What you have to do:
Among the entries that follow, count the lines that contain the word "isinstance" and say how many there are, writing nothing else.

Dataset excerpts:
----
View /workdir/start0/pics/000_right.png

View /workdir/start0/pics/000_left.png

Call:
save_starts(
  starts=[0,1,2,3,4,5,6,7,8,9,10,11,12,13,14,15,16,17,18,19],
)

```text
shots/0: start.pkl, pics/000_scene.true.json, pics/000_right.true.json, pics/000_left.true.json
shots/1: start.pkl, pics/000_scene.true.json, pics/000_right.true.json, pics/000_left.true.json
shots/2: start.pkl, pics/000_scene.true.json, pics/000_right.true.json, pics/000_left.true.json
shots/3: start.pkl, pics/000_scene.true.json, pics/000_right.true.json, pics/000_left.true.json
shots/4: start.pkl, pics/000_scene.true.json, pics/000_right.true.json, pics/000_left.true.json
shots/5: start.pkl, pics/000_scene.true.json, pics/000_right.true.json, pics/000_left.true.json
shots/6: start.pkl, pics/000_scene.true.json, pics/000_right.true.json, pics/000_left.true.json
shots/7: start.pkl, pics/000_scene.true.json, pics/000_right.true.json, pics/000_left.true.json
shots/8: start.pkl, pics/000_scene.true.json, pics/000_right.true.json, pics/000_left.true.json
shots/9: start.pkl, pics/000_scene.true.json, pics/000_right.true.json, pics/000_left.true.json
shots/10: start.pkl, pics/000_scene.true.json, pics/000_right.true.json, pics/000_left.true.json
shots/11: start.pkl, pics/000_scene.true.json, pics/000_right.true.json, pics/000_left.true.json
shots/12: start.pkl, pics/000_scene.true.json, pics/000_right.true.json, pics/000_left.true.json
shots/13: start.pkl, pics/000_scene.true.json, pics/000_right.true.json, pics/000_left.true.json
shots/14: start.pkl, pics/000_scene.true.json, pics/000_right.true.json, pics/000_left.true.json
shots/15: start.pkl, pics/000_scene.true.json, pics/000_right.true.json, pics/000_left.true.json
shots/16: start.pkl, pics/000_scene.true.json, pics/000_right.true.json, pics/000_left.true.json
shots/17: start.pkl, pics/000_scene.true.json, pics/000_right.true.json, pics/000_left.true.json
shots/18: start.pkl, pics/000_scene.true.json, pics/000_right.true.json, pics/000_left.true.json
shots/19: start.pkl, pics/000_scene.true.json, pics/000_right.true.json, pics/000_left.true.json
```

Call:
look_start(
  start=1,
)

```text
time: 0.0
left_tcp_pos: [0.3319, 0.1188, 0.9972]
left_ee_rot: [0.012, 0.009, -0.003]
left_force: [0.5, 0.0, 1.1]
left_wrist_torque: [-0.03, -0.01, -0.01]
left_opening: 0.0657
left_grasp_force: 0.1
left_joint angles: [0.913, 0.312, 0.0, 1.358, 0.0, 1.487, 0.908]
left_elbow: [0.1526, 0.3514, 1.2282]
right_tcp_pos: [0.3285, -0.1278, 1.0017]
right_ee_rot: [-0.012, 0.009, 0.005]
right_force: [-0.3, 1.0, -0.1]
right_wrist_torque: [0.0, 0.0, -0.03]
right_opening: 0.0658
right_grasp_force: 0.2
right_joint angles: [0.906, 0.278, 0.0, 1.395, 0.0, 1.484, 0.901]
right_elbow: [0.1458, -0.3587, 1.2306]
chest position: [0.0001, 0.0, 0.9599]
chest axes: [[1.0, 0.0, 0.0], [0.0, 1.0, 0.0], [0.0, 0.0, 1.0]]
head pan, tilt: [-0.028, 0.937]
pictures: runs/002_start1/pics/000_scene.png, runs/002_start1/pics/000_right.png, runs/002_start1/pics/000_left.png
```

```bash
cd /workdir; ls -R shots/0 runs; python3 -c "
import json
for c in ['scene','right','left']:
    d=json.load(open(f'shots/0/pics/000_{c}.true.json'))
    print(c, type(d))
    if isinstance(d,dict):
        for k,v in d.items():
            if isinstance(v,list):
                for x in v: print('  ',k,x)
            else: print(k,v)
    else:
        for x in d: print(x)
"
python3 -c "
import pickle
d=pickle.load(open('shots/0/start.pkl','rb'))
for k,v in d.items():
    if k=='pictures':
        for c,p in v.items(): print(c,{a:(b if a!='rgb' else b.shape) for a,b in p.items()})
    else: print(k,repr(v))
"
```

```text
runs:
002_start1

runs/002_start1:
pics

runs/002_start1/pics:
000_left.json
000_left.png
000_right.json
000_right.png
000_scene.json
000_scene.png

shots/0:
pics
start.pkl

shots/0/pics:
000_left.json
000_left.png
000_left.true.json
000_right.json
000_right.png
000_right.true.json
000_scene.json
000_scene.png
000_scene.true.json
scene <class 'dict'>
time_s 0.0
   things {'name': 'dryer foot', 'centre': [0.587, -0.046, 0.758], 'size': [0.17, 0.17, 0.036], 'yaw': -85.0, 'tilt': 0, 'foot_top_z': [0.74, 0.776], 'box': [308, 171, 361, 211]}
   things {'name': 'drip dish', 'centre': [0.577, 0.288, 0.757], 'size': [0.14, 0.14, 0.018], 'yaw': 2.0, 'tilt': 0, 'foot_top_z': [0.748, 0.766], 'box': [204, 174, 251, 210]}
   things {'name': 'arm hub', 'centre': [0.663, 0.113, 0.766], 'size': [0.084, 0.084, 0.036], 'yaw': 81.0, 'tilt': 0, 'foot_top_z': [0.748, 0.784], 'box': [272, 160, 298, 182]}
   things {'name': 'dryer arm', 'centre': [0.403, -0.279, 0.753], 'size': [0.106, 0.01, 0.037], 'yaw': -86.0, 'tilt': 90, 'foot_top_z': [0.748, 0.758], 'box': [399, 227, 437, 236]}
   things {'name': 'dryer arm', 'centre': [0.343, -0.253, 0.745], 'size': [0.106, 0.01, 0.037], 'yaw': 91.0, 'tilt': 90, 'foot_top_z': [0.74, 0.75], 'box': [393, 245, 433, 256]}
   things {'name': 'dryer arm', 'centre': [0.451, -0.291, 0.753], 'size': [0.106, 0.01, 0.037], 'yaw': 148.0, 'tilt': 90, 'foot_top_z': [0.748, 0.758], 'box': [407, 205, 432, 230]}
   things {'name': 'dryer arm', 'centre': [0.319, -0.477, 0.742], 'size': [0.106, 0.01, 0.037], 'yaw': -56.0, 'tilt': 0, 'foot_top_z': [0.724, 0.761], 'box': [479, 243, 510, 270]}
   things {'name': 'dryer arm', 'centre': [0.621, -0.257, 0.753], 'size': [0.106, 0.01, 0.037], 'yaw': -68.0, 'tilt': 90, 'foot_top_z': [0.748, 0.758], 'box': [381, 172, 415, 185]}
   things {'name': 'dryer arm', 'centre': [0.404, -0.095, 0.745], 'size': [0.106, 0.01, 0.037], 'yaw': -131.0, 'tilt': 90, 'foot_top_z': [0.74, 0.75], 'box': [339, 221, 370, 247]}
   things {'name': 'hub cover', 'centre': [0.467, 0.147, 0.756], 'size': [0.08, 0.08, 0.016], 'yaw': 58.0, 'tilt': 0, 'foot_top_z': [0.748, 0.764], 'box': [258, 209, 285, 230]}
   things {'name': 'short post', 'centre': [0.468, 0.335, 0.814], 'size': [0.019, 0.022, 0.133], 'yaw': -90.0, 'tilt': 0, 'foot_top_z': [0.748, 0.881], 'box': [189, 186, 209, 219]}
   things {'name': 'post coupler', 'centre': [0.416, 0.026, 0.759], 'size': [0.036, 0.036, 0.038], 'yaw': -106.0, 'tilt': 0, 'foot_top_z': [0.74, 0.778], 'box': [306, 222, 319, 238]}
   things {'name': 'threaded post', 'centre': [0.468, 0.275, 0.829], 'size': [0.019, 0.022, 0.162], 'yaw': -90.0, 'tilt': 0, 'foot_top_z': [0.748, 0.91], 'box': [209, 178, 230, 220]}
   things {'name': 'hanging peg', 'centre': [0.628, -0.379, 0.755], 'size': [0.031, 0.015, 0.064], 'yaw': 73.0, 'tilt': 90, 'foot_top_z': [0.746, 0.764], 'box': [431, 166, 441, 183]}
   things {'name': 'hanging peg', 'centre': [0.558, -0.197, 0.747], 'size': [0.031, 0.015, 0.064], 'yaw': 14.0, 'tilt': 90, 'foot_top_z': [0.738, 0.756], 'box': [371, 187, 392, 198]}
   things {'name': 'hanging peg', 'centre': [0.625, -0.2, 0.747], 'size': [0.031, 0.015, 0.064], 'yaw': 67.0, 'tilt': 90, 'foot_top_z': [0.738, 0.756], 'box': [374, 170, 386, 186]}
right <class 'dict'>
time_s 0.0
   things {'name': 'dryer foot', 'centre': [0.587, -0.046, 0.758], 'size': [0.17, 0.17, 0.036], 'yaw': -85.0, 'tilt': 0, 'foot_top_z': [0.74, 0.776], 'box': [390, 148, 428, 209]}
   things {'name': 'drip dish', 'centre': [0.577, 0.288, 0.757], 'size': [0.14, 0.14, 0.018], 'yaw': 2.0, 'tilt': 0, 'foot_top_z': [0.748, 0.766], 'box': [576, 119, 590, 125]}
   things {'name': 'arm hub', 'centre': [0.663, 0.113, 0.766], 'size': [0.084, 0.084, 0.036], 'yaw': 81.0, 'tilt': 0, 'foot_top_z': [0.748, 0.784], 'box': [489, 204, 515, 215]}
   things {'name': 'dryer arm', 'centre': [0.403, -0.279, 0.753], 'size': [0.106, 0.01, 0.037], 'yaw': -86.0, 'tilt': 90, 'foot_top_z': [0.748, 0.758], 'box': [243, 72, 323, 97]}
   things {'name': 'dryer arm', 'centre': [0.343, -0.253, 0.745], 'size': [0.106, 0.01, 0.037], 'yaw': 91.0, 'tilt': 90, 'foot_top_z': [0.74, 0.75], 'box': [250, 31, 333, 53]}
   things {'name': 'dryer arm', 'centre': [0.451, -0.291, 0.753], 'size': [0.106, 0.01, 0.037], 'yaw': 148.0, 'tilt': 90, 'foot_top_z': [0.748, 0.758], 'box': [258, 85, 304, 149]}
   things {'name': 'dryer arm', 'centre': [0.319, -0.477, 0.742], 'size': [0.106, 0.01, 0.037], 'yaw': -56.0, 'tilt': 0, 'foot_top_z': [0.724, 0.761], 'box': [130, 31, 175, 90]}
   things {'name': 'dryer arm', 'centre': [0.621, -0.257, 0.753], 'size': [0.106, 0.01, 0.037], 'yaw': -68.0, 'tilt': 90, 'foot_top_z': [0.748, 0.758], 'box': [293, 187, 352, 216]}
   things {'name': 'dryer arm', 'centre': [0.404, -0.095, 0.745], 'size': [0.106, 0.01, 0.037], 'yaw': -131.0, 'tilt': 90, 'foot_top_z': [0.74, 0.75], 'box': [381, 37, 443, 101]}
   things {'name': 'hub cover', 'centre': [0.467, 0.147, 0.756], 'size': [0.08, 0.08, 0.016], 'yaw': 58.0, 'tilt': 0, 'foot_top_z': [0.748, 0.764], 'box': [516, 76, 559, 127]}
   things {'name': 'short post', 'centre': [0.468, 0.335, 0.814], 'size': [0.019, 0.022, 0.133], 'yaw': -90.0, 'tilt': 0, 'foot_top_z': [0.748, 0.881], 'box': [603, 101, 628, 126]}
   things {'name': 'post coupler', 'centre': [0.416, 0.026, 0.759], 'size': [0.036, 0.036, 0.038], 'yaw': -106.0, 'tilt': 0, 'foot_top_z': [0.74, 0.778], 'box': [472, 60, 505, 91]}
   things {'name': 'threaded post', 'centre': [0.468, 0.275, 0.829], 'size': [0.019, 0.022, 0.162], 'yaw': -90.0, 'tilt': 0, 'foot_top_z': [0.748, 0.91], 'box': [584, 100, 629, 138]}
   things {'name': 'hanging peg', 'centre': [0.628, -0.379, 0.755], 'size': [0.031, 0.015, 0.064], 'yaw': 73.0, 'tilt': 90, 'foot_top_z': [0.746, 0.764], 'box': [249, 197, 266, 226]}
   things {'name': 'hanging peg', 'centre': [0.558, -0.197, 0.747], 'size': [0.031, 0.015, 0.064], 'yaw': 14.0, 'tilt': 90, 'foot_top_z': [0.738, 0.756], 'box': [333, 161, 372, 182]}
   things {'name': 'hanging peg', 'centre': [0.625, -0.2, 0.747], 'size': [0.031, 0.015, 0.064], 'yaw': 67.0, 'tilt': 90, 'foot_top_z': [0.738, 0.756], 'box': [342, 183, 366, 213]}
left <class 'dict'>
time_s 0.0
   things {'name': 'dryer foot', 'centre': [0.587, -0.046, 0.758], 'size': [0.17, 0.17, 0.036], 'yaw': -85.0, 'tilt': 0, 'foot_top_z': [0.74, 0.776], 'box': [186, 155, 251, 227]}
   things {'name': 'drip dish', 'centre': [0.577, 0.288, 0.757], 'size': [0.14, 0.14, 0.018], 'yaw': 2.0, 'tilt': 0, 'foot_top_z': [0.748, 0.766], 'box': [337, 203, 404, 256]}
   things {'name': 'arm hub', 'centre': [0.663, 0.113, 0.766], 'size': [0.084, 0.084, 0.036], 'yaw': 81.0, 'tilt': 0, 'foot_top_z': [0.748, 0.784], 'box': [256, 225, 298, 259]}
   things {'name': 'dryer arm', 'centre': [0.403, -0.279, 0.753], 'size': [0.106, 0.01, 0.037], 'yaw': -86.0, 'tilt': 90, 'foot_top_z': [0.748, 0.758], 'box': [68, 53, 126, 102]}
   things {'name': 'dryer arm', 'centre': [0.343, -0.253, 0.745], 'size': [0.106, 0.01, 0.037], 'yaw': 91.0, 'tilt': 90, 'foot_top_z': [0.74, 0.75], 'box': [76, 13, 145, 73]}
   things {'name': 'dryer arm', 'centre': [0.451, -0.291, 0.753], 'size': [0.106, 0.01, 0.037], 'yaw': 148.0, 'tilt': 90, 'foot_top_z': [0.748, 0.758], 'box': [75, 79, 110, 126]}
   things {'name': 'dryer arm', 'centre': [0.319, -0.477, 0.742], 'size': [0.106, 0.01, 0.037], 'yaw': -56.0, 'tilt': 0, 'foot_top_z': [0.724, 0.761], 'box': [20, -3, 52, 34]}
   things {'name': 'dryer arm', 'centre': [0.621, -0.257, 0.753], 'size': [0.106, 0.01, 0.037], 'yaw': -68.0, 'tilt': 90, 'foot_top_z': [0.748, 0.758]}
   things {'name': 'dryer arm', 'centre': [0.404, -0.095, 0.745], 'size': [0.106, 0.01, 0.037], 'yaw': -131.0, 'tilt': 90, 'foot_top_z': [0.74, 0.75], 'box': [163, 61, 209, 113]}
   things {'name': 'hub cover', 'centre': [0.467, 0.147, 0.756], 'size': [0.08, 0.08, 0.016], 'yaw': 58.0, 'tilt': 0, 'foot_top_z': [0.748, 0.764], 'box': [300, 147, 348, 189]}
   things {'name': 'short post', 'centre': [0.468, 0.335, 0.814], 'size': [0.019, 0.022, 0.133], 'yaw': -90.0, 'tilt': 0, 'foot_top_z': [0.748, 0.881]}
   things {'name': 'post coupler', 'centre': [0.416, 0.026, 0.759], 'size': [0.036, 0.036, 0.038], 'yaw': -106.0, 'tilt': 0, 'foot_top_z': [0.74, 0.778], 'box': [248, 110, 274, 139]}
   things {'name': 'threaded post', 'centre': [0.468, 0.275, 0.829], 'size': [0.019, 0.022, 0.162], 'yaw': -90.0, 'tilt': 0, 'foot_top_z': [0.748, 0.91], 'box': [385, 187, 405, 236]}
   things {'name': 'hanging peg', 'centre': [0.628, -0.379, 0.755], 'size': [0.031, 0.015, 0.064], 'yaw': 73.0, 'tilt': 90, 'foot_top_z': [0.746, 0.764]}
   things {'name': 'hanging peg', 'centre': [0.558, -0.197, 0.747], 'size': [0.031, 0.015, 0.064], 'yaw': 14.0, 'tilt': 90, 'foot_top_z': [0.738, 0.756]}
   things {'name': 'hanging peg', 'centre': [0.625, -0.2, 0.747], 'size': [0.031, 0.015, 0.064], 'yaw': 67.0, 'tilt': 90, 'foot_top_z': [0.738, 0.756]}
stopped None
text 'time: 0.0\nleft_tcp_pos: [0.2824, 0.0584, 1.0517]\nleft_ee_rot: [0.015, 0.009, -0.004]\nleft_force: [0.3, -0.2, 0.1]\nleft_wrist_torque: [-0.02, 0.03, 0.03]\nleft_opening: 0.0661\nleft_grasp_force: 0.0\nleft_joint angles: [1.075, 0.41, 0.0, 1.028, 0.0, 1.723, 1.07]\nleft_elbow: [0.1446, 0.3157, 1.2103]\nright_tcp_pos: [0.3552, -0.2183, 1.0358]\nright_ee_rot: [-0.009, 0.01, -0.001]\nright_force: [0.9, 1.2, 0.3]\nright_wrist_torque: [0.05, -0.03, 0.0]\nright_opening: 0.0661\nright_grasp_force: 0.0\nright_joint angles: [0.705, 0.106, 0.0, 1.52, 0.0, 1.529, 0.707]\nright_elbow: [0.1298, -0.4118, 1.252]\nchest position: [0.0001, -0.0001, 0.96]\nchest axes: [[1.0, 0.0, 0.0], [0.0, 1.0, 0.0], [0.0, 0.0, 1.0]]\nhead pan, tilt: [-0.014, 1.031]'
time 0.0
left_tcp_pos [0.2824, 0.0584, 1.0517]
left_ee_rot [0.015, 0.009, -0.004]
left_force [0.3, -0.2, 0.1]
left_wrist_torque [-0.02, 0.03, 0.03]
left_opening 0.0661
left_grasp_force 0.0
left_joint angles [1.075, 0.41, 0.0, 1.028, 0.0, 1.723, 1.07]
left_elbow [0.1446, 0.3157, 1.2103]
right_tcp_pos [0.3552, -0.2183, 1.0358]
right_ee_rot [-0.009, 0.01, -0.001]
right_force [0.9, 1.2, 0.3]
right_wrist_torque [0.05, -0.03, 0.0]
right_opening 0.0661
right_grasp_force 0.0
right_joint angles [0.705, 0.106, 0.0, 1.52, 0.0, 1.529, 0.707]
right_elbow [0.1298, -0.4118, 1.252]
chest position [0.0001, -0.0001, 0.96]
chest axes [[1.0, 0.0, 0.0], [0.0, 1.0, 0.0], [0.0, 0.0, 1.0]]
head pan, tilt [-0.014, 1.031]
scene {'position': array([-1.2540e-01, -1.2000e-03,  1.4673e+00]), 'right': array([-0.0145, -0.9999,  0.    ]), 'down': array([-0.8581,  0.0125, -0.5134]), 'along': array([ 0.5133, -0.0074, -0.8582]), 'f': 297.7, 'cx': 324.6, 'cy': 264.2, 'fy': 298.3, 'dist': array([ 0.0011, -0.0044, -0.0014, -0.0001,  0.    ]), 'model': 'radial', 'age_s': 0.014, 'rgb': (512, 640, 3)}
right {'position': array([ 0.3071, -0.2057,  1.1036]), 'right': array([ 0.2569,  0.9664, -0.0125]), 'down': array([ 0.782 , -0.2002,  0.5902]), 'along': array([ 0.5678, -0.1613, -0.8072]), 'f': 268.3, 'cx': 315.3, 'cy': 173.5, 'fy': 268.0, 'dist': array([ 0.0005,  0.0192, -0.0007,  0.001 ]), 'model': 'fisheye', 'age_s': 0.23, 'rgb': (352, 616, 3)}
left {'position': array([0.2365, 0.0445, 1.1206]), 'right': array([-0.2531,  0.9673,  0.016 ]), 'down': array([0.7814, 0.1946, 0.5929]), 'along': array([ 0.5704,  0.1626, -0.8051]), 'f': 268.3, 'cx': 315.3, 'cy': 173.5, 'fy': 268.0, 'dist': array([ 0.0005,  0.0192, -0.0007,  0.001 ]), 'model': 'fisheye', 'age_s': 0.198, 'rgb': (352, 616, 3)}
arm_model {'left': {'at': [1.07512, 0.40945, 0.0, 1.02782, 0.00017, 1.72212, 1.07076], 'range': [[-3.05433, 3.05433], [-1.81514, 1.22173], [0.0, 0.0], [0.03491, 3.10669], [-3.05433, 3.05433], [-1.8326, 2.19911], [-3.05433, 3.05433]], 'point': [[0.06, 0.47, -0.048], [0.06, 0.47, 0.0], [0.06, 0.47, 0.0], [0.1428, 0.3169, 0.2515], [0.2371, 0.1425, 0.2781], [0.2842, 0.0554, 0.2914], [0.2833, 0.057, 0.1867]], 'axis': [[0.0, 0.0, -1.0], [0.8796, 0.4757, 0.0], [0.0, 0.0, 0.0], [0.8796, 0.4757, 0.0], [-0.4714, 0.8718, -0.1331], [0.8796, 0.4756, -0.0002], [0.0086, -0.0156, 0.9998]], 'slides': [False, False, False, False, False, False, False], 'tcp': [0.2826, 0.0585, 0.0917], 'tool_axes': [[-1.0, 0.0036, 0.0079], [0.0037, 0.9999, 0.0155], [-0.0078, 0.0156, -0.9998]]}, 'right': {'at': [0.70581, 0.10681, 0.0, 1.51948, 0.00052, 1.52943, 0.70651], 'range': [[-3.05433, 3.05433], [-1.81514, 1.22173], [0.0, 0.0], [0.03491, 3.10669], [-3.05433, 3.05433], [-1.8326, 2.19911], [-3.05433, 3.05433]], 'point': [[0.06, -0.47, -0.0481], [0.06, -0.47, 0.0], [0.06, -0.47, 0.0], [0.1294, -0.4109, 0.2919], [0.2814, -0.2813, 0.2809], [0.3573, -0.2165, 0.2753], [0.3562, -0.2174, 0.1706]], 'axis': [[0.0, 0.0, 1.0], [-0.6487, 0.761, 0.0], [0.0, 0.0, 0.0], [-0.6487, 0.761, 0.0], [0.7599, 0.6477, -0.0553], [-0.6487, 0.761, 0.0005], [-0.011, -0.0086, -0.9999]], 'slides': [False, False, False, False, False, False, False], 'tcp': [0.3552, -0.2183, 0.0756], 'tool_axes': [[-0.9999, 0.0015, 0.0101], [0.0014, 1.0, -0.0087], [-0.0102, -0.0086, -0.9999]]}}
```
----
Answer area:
2